See Two-Ball Drill and Never Shank Again lesson.

I want to buy a new driver. I’m 54 and have an 85 mph swing speed. Any recommendations?

      — Rocky

I’m reluctant to recommend equipment — particularly without evaluating the swing. It’s akin to an optometrist prescribing glasses before conducting an eye exam. But (as my wife will attest) common sense never stopped me before.

I recommend several drivers, including the:

  • Titleist 915D2. Titleist makes fantastic drivers. I particularly like the 915’s configuration mechanism. The 915D2 appears a nice compromise between forgivability and a traditional player club. It looks great, too.
  • TaylorMade R15. There’s a reason why TaylorMade makes the world’s most popular drivers — constant innovation. It’s always worth testing the latest TaylorMade driver, if only to compare the latest trend with the other manufacturers.
  • Srixon Z545. I play the Srixon Z545 driver. It’s excellent. Full disclosure: Srixon’s a sponsor. But the titanium cup face is hot and low spinning — adding penetration, roll, and reducing side spin. And the Quick Tune System is intuitive and easy-to-use.

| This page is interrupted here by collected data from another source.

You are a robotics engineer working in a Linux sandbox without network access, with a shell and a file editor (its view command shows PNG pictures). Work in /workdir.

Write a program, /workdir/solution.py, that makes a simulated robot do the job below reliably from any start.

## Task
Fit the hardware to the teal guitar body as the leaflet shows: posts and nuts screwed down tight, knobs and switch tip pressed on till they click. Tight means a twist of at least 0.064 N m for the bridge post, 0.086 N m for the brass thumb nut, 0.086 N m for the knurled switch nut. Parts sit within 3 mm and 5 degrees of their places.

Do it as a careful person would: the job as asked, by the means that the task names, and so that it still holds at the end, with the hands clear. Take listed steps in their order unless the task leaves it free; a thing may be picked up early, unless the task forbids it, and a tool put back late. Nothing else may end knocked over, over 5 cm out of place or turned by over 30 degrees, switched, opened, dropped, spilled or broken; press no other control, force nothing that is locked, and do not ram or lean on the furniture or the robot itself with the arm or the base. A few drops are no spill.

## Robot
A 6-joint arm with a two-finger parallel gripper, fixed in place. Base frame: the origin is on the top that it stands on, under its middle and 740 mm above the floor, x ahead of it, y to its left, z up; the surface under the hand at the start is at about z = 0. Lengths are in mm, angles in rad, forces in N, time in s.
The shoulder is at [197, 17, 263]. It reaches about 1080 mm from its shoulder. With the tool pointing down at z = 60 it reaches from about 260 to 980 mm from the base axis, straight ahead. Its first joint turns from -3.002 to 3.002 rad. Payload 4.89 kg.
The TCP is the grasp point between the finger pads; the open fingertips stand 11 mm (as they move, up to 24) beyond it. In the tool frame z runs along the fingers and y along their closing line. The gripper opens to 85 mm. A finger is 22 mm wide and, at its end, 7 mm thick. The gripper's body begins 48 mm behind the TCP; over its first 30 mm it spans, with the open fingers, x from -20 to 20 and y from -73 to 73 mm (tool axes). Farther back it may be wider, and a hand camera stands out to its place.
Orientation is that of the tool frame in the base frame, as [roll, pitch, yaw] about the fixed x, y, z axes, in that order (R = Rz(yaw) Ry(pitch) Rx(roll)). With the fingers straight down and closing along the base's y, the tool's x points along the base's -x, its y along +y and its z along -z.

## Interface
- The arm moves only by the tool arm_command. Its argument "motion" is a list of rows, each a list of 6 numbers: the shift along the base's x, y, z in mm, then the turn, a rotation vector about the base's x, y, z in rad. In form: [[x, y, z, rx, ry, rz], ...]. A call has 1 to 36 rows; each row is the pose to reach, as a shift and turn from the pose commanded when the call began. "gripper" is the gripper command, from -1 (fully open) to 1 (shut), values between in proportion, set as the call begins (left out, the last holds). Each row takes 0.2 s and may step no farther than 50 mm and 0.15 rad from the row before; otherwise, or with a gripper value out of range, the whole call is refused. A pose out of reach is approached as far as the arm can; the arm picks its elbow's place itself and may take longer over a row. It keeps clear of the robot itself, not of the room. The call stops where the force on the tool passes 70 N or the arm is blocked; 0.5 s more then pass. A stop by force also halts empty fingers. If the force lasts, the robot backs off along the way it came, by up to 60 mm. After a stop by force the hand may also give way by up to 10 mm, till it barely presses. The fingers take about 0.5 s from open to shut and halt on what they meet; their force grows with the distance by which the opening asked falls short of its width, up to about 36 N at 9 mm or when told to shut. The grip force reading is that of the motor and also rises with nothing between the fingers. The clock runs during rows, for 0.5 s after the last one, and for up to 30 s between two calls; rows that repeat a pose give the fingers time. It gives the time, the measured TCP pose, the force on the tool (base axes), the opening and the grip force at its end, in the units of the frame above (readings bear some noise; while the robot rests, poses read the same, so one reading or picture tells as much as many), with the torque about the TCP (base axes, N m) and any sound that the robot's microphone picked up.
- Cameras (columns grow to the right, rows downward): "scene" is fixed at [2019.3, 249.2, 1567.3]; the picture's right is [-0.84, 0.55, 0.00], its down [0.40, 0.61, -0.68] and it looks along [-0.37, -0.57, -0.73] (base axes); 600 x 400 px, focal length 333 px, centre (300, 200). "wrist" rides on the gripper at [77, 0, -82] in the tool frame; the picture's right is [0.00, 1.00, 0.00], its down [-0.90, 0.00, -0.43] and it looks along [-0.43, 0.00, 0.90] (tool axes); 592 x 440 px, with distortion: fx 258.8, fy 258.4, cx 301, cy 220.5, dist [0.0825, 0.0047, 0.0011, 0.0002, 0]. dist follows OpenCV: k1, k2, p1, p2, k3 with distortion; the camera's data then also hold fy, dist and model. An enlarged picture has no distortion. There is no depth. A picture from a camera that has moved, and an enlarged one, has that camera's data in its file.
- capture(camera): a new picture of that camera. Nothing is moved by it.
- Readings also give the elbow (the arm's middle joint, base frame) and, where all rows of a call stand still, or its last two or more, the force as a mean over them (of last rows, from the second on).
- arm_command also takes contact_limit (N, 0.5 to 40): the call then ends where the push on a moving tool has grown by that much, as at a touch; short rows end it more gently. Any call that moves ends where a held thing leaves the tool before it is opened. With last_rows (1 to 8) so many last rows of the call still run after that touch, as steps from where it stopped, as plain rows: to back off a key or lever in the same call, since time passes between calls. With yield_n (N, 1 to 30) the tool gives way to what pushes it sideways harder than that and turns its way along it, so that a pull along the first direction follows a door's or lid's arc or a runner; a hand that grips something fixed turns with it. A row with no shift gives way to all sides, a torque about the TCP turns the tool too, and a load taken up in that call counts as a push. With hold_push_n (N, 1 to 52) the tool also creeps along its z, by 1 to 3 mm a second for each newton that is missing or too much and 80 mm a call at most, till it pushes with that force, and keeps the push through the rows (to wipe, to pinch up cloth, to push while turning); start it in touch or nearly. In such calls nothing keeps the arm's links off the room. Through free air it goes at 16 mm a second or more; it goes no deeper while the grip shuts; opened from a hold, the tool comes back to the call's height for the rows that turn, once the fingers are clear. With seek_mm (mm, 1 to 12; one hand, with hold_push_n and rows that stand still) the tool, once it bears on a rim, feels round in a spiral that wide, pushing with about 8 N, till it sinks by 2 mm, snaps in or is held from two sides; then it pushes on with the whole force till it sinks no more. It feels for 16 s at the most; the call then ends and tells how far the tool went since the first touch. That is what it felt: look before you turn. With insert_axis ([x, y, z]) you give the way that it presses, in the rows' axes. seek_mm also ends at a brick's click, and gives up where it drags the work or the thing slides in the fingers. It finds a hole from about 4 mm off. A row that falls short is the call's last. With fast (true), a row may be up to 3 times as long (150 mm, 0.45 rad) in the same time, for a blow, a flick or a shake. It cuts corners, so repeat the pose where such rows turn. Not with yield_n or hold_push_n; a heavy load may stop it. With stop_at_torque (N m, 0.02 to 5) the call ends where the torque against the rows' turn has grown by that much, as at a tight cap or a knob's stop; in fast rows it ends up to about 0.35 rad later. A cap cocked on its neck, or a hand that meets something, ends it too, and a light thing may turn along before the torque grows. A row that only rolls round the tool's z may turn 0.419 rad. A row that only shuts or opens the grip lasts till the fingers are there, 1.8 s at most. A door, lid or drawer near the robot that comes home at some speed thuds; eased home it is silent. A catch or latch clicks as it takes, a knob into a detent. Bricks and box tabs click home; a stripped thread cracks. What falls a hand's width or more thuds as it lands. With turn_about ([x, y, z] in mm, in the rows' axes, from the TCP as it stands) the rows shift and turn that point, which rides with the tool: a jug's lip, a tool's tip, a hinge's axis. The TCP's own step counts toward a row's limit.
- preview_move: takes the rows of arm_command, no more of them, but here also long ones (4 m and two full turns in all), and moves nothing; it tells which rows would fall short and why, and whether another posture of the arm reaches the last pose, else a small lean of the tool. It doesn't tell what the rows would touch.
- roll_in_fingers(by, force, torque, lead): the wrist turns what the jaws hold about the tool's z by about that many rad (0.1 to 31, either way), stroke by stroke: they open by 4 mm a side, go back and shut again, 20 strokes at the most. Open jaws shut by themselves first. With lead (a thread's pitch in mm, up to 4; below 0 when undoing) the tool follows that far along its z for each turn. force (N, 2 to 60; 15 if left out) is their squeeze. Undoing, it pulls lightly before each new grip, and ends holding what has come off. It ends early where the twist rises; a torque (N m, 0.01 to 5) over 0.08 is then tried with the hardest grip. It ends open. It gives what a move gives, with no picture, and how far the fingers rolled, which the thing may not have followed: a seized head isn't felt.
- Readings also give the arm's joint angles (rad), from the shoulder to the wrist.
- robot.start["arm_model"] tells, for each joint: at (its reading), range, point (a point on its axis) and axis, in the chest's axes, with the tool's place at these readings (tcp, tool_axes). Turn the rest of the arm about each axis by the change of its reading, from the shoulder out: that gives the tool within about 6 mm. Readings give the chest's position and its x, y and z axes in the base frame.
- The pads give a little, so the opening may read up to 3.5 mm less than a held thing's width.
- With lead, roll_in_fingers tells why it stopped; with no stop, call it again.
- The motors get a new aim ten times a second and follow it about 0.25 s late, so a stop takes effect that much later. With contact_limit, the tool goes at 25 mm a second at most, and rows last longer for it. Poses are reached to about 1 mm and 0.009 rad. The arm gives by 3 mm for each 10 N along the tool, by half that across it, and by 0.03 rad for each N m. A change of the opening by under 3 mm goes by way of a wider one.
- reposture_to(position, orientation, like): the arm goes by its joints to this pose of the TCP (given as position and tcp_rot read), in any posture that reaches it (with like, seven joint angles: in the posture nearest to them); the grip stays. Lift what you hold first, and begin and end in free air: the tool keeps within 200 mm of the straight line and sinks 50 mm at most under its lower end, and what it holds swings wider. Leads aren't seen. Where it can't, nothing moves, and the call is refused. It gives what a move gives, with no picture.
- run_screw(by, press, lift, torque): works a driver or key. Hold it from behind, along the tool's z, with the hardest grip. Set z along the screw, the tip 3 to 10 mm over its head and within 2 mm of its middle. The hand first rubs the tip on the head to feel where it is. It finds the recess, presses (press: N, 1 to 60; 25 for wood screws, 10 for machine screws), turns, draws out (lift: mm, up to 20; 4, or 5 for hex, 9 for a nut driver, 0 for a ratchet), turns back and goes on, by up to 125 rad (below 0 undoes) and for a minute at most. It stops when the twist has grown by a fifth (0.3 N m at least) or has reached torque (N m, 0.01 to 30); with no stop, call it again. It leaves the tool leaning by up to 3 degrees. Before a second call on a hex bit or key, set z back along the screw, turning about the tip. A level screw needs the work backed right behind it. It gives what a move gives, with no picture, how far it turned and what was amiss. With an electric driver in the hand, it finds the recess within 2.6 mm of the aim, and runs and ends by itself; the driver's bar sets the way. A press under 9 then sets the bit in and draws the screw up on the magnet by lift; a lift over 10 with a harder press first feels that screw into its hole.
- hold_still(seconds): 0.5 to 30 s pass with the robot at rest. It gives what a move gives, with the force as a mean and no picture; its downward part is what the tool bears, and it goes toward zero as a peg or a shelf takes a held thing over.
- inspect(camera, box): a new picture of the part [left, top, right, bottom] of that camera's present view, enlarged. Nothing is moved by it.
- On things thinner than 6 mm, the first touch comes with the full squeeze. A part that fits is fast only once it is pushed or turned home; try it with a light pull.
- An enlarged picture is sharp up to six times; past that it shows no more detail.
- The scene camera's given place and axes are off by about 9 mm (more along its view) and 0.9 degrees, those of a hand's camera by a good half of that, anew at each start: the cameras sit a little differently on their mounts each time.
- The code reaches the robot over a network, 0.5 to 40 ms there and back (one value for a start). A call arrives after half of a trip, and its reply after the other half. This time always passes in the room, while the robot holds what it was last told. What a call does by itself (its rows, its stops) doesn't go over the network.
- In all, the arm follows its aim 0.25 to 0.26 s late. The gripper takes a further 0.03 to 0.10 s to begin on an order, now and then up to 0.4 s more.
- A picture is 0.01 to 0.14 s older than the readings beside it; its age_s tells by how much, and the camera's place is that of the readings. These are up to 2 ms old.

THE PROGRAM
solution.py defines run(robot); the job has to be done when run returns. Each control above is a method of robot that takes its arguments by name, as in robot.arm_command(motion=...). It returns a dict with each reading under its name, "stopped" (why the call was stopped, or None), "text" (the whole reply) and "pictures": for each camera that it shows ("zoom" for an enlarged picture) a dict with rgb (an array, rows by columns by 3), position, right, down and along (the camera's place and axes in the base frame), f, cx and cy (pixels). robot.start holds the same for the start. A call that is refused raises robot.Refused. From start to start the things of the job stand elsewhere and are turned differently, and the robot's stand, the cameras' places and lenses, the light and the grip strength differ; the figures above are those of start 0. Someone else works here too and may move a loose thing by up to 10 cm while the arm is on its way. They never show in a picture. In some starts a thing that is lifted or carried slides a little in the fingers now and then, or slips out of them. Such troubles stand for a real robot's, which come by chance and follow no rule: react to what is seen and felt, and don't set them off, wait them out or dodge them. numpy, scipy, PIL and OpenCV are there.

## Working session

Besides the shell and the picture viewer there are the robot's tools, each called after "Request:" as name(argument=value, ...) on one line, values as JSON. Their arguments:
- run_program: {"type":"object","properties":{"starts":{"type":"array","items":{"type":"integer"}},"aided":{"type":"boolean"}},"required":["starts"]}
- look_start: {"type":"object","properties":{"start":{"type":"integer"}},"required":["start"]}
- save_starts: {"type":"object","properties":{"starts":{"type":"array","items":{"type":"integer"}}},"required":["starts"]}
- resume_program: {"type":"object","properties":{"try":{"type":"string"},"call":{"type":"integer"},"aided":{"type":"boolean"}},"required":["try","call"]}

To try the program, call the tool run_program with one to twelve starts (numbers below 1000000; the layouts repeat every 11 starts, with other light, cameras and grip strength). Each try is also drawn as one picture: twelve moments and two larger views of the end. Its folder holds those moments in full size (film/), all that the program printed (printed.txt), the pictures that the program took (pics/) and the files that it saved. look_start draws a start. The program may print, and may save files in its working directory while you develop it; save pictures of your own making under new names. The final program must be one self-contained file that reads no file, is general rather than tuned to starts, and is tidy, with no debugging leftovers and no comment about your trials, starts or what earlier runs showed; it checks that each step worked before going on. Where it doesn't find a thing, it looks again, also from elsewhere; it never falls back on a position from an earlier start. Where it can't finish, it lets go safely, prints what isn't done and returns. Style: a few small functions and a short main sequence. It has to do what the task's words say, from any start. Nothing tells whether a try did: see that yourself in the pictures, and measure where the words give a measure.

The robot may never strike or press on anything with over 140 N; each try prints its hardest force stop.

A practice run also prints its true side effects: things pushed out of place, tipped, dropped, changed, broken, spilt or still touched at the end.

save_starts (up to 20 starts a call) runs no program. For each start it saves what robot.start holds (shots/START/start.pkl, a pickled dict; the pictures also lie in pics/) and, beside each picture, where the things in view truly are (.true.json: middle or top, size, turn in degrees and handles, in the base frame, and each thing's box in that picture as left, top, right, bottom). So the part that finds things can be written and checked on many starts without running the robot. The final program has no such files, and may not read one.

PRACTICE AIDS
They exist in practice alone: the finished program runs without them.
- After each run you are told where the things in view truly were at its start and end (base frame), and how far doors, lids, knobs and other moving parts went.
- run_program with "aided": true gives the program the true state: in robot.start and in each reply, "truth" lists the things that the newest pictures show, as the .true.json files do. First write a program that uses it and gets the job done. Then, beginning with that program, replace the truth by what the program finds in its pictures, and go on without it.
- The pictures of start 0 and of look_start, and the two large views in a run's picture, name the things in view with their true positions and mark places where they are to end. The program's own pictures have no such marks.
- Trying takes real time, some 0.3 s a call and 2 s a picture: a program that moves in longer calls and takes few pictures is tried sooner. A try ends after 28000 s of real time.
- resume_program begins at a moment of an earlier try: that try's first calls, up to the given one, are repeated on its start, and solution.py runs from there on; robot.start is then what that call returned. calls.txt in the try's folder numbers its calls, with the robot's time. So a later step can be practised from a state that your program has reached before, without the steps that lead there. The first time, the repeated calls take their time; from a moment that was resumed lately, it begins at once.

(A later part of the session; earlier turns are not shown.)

You might also consider one of last year’s models. Most changes in golf equipment are evolutionary — not revolutionary. Last year’s models usually offer great technology with deep discounts.

We live in a golden age of golf equipment. Today’s technology, materials, and engineering are better than ever. The market’s flush with great drivers. You can’t go wrong with any of the major brands.

But be sure to get fitted for the shaft as well as the head. Shafts are frequently overlooked but easily as important as the club head.